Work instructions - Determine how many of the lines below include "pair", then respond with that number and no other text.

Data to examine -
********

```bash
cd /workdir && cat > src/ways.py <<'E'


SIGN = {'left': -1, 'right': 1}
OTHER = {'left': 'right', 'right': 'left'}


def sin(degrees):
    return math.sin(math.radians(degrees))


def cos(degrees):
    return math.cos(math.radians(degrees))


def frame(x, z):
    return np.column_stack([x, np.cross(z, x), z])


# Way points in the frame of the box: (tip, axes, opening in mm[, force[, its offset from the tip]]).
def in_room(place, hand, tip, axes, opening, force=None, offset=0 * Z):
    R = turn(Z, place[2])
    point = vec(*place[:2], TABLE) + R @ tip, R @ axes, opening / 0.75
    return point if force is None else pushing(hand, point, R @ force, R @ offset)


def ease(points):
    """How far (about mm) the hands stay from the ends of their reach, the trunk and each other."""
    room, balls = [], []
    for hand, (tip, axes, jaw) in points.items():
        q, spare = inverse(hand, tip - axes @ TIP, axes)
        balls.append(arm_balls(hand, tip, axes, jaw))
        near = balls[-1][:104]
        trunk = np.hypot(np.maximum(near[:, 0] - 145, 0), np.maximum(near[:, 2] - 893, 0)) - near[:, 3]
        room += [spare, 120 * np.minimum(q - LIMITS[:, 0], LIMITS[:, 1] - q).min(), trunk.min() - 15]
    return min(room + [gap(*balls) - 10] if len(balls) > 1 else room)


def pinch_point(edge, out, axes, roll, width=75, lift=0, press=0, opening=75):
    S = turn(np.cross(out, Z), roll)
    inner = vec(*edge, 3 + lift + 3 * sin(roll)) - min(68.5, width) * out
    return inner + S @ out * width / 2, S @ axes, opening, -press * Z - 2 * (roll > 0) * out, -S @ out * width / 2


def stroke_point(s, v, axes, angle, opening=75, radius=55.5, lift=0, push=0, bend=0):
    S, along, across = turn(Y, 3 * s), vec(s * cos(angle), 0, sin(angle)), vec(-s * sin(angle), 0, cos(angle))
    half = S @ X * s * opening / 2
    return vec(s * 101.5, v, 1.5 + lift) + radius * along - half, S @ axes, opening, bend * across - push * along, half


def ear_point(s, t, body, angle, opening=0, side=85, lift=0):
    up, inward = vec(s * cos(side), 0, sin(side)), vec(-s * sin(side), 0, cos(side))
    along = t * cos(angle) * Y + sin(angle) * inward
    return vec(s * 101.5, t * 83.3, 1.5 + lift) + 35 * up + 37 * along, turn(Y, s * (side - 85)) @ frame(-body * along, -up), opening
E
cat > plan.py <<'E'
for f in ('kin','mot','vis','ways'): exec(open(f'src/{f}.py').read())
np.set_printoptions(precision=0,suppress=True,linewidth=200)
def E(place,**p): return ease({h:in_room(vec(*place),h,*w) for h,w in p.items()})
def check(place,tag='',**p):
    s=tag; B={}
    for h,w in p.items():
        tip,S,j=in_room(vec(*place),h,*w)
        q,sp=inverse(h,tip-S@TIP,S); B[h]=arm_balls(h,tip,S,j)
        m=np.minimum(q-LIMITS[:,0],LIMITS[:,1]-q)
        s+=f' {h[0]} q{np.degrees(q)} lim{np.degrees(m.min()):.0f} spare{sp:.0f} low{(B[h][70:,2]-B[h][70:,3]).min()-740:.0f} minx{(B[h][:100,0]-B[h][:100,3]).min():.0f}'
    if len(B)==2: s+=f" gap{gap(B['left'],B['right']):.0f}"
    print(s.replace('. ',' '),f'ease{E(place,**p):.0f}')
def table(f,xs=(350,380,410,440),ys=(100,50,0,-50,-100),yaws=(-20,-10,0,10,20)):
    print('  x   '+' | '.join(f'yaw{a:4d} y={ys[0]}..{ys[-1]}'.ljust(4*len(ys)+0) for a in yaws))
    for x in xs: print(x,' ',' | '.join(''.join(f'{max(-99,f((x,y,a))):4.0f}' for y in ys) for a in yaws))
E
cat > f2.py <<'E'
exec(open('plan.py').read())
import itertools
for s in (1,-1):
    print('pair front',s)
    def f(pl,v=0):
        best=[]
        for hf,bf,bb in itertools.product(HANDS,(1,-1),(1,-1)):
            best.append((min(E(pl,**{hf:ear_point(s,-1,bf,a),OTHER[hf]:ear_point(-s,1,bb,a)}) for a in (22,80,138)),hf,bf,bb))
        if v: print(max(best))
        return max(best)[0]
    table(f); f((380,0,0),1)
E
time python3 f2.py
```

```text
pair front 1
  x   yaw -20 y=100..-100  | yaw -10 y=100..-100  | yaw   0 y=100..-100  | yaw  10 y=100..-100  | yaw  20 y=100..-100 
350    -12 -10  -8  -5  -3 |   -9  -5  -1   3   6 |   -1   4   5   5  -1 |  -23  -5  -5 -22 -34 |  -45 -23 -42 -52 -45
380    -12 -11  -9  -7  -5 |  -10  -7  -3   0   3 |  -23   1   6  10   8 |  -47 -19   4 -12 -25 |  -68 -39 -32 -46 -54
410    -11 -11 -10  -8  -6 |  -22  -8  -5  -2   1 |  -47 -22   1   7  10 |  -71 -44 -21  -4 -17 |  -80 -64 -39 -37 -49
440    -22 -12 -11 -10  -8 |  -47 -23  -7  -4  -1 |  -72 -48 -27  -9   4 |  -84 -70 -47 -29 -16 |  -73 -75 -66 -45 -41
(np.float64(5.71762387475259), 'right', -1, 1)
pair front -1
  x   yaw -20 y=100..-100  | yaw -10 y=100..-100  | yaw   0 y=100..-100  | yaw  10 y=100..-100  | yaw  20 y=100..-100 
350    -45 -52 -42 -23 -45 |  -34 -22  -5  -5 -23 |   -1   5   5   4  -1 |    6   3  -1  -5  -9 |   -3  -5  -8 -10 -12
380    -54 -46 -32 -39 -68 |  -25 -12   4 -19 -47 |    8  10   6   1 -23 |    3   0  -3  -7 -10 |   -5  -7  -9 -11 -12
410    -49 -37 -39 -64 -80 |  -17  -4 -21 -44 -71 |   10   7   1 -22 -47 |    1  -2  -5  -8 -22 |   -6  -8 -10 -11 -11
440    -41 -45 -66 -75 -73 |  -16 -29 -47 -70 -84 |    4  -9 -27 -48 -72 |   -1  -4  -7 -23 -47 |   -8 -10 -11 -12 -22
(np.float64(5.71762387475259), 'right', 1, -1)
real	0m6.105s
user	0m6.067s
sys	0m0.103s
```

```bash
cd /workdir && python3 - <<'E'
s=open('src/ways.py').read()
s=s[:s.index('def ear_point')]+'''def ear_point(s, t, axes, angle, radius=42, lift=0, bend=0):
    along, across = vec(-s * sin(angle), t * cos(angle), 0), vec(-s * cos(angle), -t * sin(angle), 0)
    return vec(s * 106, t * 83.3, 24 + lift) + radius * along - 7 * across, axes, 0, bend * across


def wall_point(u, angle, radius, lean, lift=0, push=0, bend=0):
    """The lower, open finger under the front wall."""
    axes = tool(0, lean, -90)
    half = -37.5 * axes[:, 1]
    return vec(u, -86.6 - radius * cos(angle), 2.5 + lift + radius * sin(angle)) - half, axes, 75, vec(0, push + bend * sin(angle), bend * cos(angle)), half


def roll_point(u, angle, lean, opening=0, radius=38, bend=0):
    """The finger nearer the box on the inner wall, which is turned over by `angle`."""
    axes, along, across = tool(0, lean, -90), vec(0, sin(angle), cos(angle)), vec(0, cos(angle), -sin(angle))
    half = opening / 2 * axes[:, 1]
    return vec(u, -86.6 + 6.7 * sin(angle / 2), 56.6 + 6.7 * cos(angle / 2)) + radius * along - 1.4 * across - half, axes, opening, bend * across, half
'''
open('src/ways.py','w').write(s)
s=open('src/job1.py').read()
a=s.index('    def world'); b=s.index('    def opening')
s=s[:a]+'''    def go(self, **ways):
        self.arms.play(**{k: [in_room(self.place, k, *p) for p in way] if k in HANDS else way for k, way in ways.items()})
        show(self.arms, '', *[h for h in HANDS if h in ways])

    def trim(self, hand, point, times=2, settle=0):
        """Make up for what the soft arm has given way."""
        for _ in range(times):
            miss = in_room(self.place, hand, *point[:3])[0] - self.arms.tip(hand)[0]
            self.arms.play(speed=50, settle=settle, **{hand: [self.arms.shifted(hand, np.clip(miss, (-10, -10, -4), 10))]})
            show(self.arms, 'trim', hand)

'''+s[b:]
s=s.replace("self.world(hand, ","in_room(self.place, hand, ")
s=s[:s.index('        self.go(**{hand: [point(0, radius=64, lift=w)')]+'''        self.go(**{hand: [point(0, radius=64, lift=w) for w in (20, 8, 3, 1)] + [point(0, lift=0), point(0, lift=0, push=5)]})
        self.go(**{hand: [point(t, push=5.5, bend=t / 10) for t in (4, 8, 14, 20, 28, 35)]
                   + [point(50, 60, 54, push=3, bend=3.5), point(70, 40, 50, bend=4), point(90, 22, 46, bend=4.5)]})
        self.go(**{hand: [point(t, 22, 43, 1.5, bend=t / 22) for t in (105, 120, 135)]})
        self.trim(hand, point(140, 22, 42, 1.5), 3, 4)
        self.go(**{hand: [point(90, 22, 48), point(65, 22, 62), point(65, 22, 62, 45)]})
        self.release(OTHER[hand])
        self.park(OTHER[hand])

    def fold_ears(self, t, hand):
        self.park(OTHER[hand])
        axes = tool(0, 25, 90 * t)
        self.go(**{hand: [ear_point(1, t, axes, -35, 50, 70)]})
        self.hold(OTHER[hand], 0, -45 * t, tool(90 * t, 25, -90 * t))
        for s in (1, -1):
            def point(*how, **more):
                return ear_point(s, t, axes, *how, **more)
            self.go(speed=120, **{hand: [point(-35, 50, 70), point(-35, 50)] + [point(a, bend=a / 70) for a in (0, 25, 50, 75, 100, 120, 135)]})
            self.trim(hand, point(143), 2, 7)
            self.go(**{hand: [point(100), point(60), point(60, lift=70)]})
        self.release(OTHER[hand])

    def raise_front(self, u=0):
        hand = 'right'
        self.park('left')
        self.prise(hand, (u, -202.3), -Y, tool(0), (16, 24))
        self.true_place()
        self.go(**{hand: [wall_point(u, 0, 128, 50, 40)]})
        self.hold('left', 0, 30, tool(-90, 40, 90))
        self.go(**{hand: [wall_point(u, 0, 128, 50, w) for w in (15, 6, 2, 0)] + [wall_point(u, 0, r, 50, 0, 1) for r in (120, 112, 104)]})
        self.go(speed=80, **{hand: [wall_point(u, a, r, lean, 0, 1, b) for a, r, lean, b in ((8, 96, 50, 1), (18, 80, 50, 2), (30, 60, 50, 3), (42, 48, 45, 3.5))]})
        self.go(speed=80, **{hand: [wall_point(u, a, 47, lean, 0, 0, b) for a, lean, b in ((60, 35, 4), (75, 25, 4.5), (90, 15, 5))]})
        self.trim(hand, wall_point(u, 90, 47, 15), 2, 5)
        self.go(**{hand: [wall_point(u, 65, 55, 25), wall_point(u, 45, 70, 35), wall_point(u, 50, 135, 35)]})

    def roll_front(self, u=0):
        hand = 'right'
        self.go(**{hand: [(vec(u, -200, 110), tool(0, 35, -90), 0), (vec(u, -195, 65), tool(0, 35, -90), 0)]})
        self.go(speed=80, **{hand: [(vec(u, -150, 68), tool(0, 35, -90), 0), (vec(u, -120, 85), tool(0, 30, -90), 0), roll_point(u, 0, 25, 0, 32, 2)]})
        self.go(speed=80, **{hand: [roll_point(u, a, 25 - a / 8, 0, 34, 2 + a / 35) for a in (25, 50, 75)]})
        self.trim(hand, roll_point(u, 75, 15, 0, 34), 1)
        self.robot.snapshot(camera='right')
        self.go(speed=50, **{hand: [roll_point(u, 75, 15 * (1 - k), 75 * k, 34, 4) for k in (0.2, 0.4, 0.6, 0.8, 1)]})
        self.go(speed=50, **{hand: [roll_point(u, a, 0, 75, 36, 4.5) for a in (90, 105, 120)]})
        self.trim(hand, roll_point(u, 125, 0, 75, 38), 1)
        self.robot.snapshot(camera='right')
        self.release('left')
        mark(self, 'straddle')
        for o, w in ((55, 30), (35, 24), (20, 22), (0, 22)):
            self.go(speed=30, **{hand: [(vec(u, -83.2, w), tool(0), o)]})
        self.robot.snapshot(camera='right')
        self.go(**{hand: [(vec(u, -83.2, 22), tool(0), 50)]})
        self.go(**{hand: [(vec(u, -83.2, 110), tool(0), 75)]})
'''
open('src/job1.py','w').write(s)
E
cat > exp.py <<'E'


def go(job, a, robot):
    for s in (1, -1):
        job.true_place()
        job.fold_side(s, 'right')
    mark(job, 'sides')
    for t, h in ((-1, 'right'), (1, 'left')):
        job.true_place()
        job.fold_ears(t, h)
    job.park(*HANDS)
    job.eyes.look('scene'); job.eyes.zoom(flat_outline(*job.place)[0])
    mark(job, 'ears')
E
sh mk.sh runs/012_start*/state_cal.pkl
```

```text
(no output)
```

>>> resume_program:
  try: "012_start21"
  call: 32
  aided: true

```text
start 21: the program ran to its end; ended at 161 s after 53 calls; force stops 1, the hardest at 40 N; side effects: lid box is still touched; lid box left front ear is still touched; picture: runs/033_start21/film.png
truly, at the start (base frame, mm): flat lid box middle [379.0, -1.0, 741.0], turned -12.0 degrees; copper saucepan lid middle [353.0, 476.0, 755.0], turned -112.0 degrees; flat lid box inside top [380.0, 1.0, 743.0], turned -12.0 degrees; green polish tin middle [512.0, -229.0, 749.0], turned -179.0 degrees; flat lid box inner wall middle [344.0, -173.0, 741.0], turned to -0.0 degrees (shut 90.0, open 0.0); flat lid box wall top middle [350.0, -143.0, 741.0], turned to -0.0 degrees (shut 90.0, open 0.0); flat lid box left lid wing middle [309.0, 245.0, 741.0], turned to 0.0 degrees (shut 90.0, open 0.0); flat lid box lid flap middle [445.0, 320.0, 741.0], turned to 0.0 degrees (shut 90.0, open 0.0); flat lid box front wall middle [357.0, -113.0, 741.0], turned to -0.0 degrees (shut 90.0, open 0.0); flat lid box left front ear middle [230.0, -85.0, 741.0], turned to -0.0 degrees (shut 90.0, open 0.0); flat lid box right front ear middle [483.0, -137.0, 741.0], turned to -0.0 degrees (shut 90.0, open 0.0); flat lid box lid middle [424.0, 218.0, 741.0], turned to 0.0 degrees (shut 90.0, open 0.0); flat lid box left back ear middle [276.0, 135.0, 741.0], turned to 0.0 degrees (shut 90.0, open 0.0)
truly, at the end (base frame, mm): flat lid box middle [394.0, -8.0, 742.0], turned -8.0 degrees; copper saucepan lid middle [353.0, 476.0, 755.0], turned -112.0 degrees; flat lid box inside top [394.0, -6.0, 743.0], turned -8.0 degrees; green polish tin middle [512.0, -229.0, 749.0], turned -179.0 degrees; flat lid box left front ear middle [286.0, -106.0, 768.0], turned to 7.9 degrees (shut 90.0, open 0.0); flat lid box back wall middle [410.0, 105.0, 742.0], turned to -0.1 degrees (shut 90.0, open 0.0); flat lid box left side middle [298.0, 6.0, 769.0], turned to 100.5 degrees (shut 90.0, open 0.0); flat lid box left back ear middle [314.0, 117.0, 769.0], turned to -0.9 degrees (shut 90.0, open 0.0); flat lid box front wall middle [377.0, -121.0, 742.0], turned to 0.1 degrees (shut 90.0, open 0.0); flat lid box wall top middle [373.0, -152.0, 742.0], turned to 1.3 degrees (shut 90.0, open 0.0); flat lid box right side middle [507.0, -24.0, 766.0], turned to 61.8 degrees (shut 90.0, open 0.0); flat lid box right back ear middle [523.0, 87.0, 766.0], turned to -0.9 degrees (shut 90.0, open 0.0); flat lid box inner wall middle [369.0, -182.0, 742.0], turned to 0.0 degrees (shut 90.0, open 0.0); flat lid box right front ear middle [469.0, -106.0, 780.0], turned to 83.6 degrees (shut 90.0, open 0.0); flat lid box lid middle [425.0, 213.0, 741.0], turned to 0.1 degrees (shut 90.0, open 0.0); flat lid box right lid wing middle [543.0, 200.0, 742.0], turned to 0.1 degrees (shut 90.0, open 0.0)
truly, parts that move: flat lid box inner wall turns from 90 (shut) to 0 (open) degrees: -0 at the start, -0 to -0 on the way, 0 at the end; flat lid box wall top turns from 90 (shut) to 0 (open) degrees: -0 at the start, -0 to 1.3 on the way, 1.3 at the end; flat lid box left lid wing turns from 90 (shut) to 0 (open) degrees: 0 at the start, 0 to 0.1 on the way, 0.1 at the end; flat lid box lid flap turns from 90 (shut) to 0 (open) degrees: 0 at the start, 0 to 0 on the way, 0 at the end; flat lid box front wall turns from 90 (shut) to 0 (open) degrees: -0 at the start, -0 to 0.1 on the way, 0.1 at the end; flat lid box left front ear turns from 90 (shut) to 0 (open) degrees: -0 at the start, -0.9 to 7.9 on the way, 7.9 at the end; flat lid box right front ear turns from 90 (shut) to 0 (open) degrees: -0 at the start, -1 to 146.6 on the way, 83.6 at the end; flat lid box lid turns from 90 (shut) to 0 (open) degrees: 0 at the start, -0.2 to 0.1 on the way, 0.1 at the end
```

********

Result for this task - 3